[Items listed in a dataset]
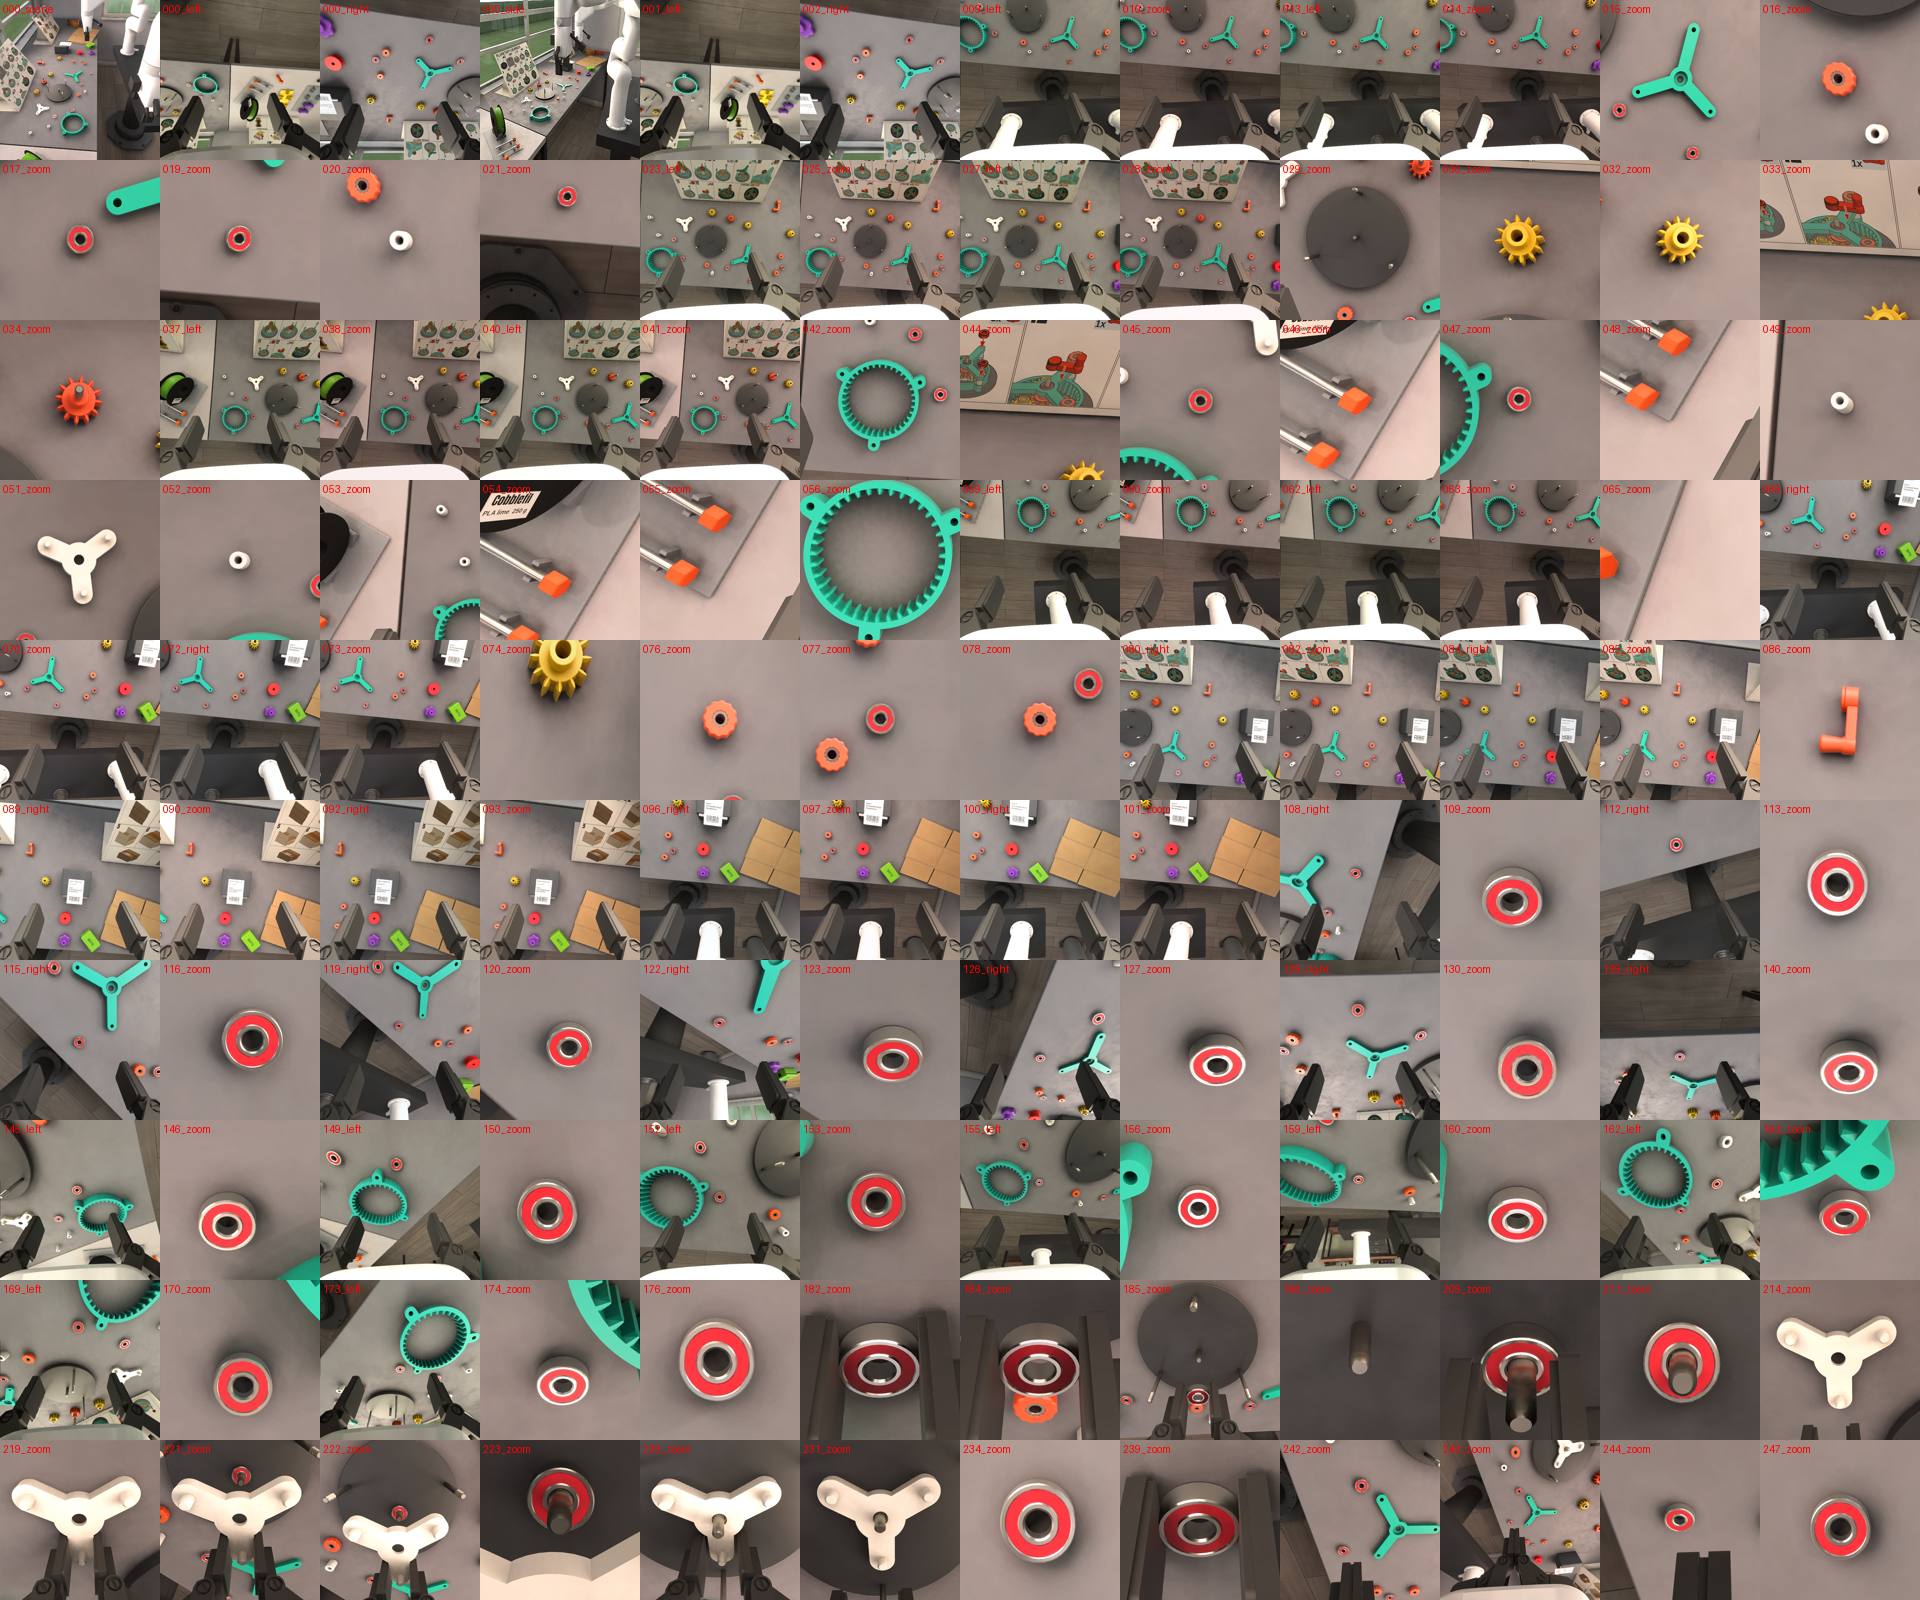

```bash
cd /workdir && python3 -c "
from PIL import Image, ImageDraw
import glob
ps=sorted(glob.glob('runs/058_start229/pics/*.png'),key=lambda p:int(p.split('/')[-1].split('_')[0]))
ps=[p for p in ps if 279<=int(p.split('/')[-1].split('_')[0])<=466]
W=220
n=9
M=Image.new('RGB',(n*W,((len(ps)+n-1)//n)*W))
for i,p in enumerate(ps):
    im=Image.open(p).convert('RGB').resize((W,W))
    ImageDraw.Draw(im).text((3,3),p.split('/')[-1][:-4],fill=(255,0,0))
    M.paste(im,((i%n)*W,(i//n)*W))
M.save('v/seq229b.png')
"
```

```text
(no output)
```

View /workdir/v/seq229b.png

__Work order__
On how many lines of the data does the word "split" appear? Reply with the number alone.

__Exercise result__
3